WE WERE GUINEA PIGS FOR THE US: IT ISN’T JUST TUSKEGEE

People who don’t know Black history have probably heard more about the Tuskegee syphilis “experiment” in the last month than they have in their whole lives. The chattering class has used the debacle of allowing hundreds of Black men to live with untreated syphilis to monitor its effects, to explain the resistance that many Black Americans have to accepting the COVID vaccination, thus imperiling the possibility of “herd” immunity.

It wasn’t just the men, enticed into the study with the promise of lifetime health care, who suffered. Dozens of wives were also infected because they didn’t know their partners had syphilis. At least 19 children were born with syphilis because they were untreated.

There was no known treatment for syphilis when the study, which was supposed to last just six months, began in 1934.  Penicillin was the widely accepted remedy in the late 1940s, but none of the men in the study were offered it.

The study is referred to as the “Tuskegee” experiment, but it really needs to be called the United States Public Health Service experiment.  Our government initiated and funded this abomination and used Tuskegee as its base for this putrid study.

This was not the first time, though, and it is not likely to be the last when Black bodies were experimented on for white comfort.  During enslavement, “doctor” often purchased enslaved people to experiment on them.  After Reconstruction, when Black folks died from being overworked, often their relatives were not told of their demise, but nearby medical schools used their bodies to teach medical students about anatomy.

It was legal in 32 states to sterilize Black women (and others considered “marginal”) without their permission.

In Alabama, in 1973, the Reif sisters, aged 12 and 14, were involuntarily sterilized in a federally funded clinic.  An Essence magazine writer broke the story with the help of a whistleblower. The offending physician seemed to think the girls were mentally deficient and incapable of caring for the children they had not yet conceived.  That was their decision to make, not his.

Between 1929 and 1976, at least 7,000 people were sterilized in North Carolina by judicial order.  Thousands more were sterilized by order of local judges.  The state set aside $10 million in 2014 to pay some victims of the oppressive state policy, but many don’t qualify because they lack documentation. Those sterilized were treated as guinea pigs.

  1. Marion Sims, known as the “father of gynecology,” perpetuated some of the more chilling experiments on Black women’s bodies. He performed sterilizations, unnecessary C-sections, and more, on Black women, and worked on them until he could perfect the technique to use on white women.
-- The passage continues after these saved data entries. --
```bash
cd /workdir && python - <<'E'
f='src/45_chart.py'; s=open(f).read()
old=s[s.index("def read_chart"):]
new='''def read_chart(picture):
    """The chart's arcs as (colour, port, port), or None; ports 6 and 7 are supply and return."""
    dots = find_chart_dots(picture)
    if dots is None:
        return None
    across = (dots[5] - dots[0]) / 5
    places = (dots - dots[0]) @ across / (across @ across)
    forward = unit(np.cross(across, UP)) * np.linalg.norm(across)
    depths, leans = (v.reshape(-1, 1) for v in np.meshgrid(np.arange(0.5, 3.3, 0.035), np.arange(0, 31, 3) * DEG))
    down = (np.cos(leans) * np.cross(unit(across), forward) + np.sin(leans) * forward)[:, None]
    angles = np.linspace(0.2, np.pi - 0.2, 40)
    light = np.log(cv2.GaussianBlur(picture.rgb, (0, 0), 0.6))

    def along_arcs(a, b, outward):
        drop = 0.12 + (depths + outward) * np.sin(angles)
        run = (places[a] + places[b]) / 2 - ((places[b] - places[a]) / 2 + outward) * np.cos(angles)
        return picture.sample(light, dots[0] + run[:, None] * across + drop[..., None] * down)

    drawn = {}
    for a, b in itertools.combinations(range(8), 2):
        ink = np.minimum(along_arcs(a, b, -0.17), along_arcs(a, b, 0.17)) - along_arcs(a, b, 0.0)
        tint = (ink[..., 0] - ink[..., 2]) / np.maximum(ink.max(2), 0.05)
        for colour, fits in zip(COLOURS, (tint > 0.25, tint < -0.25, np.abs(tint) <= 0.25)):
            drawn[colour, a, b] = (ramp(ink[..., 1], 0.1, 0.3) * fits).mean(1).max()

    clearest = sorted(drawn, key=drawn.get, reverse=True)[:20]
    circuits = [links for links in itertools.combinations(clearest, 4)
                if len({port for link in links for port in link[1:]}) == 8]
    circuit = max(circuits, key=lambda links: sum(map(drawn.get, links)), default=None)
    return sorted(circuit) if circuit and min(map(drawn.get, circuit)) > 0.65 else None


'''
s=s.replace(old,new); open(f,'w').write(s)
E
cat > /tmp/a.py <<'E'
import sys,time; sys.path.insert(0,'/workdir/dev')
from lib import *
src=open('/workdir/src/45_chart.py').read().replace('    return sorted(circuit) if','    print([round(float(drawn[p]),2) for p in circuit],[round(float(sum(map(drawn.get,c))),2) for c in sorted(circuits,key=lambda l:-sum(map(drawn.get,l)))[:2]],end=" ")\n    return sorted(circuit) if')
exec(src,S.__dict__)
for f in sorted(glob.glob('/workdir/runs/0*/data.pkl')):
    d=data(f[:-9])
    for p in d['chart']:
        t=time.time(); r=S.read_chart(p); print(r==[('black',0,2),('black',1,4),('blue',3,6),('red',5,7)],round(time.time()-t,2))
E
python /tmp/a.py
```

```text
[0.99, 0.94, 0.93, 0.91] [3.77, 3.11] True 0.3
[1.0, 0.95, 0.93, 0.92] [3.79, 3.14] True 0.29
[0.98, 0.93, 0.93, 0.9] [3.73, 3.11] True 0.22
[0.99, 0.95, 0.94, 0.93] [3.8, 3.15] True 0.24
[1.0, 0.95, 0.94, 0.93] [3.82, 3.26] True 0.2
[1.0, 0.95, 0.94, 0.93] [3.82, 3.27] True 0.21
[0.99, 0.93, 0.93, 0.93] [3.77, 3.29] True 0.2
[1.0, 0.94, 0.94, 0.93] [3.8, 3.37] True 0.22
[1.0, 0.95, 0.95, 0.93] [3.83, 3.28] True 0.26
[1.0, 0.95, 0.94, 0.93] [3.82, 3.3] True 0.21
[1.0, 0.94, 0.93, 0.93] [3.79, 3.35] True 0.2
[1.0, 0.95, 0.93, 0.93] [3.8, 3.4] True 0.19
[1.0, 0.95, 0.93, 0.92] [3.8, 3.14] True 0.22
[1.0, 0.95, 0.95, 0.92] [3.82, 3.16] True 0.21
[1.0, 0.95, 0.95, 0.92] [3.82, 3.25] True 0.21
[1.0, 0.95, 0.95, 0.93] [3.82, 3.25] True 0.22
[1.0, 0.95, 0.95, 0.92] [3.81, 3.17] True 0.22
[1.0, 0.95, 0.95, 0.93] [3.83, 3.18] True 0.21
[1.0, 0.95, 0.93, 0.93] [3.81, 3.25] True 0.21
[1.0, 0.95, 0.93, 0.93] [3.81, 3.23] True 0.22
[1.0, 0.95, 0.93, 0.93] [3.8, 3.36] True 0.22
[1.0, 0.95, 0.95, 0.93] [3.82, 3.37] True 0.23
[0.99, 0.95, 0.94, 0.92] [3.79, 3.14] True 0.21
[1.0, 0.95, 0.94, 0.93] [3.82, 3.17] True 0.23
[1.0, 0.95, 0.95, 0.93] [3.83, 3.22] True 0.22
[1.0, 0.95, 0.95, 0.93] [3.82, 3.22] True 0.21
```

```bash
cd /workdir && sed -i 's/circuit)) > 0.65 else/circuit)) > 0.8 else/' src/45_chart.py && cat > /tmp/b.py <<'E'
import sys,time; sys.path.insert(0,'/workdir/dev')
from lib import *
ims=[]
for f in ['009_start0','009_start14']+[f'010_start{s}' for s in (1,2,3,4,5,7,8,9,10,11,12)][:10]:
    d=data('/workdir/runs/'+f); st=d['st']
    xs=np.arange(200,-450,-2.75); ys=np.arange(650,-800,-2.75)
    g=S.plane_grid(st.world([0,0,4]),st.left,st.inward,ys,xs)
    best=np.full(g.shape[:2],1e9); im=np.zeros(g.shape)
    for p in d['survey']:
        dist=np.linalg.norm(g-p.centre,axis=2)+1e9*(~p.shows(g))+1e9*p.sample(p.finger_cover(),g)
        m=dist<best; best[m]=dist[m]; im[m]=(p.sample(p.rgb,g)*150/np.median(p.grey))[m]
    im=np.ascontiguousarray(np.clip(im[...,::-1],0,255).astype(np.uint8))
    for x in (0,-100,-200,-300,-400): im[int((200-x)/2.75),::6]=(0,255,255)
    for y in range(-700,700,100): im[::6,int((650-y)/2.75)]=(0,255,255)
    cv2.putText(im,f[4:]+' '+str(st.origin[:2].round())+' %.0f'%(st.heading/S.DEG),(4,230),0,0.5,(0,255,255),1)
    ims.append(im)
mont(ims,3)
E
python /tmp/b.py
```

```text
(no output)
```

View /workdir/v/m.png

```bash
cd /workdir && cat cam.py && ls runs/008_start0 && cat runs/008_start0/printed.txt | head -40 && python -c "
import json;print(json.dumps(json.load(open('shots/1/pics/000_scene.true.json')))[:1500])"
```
Sims performed many of the painful operations without anesthesia.  In other cases, Black women were given so much mind-numbing morphine that they became addicted.

Sims is credited with inventing the specula, an instrument routinely used in most gynecological exams. Actually, he used a spoon for the examinations, then improved on it.

Sims had quite the career, serving for a time as president of the American Medical Association.  There was a statue of him in New York’s Central Park and tributes to him all over the country.  Blessedly the Central Park statue was taken down in 2018, after several protests. Why was it there in the fist place?

In her book, Medical Apartheid: The Dark History of Medical Experimentation on Black Americans from Colonial Times to the Present (Doubleday, 2006), Harriet Washington details the many ways Black bodies were guinea pigs for white experiments.

That’s not all.  The Institute of Medicine has documented that Black folk with broken bones are less likely to get pain medication than whites.  And the very recent COVID death of African American physician Dr. Susan Moore, who was denied pain medication and was described as “intimidating” by the medical staff, illustrates how the medical establishment treats too many Black people.

Having said all that, I’ll still be standing in lines soon as my number is called for the COVID vaccination.  I prefer the Pfizer vaccination from the research I’ve done, but I’ll take the Moderna if available.  Why?  I’m over 60, diabetic, and thus at high risk for getting COVID.  I want to travel again, get on a plane, and see my mama and my friends.  I don’t know about eating out – my culinary skills have improved. But I know that my limited exposure to the world has gotten on my last nerve.

We were their guinea pigs, and the medical establishment has been negligent toward Black people.  By now, though, enough white people have had the vaccination that by some wicked irony, they are my guinea pigs.  Get the vaccination if you can, medical racism not with standing.  Black folks are twice as likely to die from COVID as white people. Protect yourself!